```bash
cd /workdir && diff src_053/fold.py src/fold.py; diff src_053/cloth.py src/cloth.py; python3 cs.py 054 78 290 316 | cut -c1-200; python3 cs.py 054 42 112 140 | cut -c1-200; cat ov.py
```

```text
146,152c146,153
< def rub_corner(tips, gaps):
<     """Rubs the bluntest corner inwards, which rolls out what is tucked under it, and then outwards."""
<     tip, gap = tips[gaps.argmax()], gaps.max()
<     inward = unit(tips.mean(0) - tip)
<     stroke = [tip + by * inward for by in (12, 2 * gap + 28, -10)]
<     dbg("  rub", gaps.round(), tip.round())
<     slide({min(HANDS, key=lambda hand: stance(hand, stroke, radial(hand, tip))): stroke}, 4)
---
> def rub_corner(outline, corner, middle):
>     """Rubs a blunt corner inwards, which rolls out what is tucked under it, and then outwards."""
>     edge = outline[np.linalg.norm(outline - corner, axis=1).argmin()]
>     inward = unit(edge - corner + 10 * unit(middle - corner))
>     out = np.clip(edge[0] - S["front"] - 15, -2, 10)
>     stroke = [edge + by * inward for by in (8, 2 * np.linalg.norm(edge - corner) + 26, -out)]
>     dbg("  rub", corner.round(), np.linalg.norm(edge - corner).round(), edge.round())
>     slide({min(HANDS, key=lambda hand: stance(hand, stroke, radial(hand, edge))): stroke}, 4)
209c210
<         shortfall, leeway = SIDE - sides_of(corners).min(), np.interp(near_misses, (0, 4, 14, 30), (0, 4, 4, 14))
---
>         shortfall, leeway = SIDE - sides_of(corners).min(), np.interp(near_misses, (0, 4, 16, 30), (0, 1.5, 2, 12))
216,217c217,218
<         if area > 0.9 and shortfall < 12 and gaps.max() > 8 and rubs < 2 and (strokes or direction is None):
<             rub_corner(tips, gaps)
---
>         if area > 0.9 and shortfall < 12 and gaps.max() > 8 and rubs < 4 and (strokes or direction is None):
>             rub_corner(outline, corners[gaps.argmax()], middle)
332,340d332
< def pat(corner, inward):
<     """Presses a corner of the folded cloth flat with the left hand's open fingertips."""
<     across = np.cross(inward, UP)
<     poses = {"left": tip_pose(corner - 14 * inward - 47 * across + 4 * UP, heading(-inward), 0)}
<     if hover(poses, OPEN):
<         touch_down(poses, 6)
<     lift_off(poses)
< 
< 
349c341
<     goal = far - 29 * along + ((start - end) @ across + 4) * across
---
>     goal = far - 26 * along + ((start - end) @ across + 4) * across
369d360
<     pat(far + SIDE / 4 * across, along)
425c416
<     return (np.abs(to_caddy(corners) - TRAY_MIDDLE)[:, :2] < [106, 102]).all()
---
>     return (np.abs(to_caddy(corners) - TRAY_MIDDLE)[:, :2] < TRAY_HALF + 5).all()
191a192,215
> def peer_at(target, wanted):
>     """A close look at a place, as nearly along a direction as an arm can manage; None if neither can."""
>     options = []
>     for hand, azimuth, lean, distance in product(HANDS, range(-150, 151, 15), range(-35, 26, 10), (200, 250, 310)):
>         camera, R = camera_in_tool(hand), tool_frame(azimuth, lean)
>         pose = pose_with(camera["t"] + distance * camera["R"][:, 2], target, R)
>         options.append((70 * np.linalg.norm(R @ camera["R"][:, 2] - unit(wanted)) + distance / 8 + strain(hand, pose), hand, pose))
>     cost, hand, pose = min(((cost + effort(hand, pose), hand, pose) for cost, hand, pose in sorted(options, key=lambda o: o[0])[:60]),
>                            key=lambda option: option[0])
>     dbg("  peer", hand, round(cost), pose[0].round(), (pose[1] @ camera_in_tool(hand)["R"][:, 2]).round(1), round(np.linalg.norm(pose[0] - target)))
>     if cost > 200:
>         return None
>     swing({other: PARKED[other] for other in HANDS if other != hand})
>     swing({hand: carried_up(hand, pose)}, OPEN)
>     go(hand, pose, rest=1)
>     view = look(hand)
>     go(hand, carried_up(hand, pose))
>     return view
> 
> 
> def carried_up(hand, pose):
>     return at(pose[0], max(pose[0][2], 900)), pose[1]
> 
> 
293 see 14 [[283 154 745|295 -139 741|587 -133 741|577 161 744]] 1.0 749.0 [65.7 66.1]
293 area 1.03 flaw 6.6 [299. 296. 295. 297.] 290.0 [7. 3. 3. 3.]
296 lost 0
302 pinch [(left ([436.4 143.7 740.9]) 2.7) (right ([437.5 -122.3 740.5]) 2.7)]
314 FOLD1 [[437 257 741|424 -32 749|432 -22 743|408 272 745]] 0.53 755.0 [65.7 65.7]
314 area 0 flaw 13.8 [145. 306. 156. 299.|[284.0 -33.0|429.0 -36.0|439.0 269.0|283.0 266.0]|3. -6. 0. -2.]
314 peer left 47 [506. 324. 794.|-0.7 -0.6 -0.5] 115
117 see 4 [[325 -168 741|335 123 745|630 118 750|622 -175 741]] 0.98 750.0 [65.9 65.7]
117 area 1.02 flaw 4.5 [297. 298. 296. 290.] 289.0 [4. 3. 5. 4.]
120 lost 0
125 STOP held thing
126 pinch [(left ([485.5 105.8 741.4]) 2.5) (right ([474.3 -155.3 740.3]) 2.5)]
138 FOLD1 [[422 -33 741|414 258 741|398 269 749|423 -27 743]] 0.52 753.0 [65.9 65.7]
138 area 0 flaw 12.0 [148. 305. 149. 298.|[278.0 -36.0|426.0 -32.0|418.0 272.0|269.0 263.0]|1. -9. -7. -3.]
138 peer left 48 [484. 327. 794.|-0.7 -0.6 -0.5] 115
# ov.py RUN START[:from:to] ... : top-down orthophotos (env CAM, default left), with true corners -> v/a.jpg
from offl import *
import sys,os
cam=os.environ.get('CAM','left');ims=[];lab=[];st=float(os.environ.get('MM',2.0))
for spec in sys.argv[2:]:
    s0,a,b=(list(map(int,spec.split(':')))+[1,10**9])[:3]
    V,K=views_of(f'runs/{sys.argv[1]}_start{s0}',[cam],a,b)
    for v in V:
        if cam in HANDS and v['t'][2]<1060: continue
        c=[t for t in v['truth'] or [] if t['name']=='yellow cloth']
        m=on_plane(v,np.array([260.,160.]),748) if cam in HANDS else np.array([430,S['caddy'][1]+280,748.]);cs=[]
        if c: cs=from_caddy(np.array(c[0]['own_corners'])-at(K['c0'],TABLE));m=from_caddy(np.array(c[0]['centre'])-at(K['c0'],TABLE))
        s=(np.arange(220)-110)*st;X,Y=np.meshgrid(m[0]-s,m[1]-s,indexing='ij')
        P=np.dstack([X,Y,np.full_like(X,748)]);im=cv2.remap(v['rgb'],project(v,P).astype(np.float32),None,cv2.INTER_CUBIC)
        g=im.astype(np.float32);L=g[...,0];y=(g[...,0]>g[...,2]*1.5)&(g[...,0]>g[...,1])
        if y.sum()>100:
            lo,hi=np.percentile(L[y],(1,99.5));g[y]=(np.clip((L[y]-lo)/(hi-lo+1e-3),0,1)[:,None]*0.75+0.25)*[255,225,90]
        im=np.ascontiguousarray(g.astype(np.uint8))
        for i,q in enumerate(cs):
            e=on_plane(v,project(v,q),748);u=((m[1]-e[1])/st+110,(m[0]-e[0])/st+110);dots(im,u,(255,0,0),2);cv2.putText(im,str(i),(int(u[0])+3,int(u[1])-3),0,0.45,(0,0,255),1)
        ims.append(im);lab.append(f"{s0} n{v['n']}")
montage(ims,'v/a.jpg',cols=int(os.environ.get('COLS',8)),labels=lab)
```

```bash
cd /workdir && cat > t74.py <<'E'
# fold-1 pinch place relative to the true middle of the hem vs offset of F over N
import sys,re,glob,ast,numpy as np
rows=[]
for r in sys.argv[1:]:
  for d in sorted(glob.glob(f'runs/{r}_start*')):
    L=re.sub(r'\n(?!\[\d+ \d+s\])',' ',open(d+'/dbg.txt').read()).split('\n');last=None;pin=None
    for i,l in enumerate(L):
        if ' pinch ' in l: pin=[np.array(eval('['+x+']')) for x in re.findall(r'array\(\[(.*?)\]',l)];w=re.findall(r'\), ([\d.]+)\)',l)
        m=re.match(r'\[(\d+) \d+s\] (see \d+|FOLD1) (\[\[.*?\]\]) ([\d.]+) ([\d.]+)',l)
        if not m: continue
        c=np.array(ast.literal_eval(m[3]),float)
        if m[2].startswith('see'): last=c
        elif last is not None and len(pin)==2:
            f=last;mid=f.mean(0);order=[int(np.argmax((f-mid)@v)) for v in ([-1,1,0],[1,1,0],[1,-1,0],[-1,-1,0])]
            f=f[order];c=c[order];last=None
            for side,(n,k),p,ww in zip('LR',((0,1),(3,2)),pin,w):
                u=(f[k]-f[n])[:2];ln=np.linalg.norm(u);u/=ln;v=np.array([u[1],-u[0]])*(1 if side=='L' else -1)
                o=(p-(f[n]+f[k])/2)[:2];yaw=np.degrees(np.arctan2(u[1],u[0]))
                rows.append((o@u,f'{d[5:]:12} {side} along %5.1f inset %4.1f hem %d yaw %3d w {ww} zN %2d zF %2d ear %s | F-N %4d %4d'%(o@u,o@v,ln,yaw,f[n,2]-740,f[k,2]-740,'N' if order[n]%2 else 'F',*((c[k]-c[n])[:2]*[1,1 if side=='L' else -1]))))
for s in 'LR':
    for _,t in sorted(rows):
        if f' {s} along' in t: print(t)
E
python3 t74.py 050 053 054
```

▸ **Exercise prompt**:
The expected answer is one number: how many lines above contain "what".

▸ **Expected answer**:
2